Reigo Hein
Reigo Hein

Reputation: 751

Calculating cosine algorithm

I created this function CalculateCos:

int Factorial (long int n)
{
    long int r = 1;
    for (int i = 2; i<=n; i++)
    {
        r = r*i;    
    }   

    return r;
}

float CalculateVariable(int CVnumber, int CVloopCounter)
{
    float CVresult = 0;
    CVresult = pow(CVnumber, (CVloopCounter*2)) / (long int)Factorial(CVnumber*2);

    return CVresult;
}

float CalculateCos(int number)
{
    float result = 1;
    int loopCounter = 1;
    int minusOrPlus = 1;
    while(loopCounter <= precision && loopCounter <= 8)
    {
        if(!minusOrPlus)
        {
            result = result - CalculateVariable(number, loopCounter);
            printf("%f\n", result);
            minusOrPlus = 1;
        }
        else
        {
            result = result + CalculateVariable(number, loopCounter);
            printf("%f\n", result);
            minusOrPlus = 0;
        }
        loopCounter++;
      }
      return result;
}

The reason why I printf after the subtraction or adding, is because it gives me strange output, like:

Enter a number, for the cos function
6
1.000000
0.999997
1.000095
0.996588
1.122822
-3.421593
160.177368
-5729.385254
Result is: -5729.3852539
Official function result is:  0.9601703

Can you help me to get correct results on this?

UPDATE:

Now my solution is:

float CalculateCos(float number)
{
    float result = 0;
    float step = 1;
    int loopCounter = 1;

    while(loopCounter <= 5)
    {
        step = step * (-number) * number / (((2*loopCounter)-1)*((2*loopCounter)-2));
        result += step;
        loopCounter++;
    }

    return result;
}

Upvotes: 1

Views: 5768

Answers (1)

pad
pad

Reputation: 41290

Current problem:

since your Factorial function returns int and you casts it to long int, its result is going to overflow even before the input goes to 16 in your case (14! > max_int).

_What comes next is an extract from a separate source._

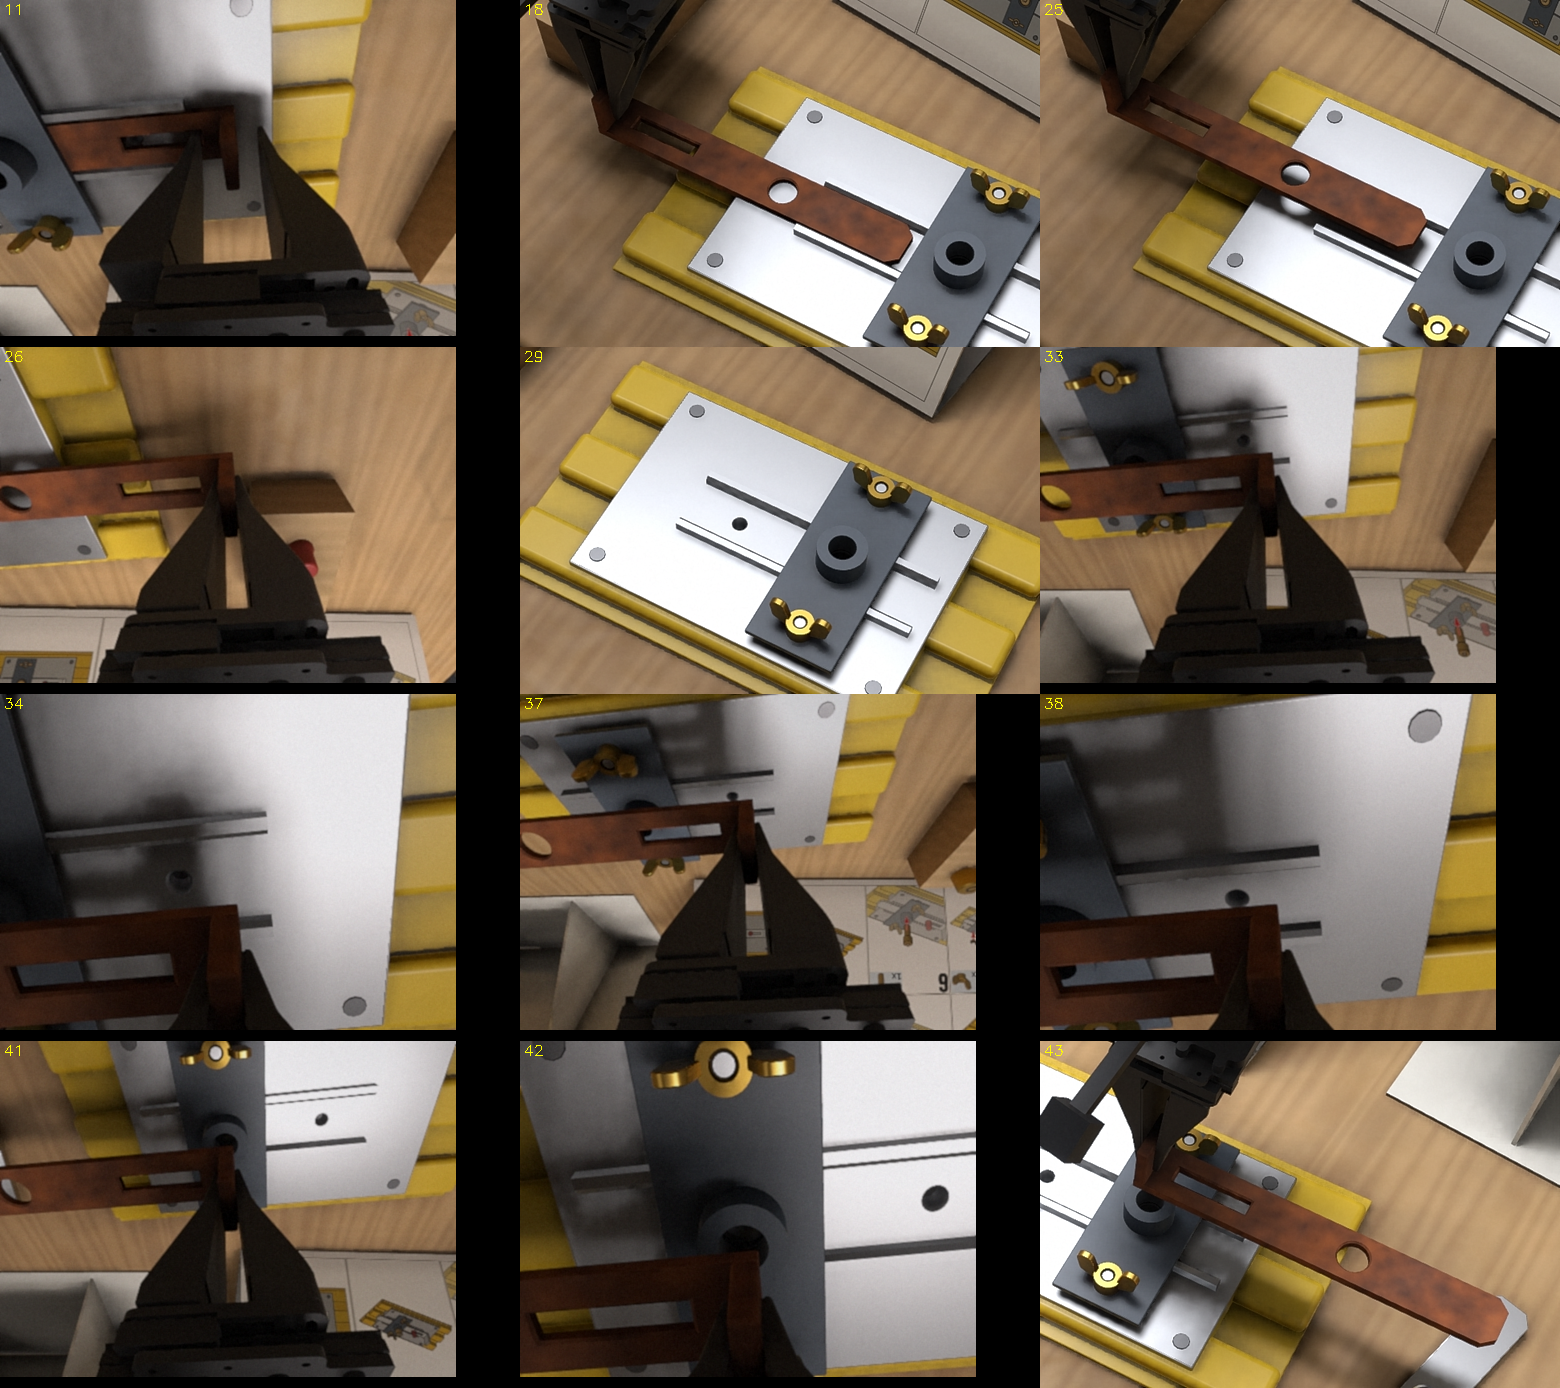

You're calculating cos using Taylor series:

cos(x) = 1 - x2/2! + x4/4! - x6/6! + ...

I'm not going to write code. But there are some things wrong in your program, which can be fixed easily:

  1. The input is in radian, so number should be a float.
  2. Calculating each step of Taylor series using exponentiation and factorial separately leads to overflow very soon. The correct way is maintaining a float variable: step = 1 at first and in kth loop iteration step = step * (- x) * x / ((2*k-1)*(2*k)). In this way, you simply add step to result in the loop and don't need minusOrPlus anymore.
  3. The number of loop iterations is bounded by 8 which is too small, so the result could be not precise enough.
  4. I don't see you use precision variable anywhere. It could be used to check precision of the result. For example, when abs(step) < precision, we're going to terminate the loop.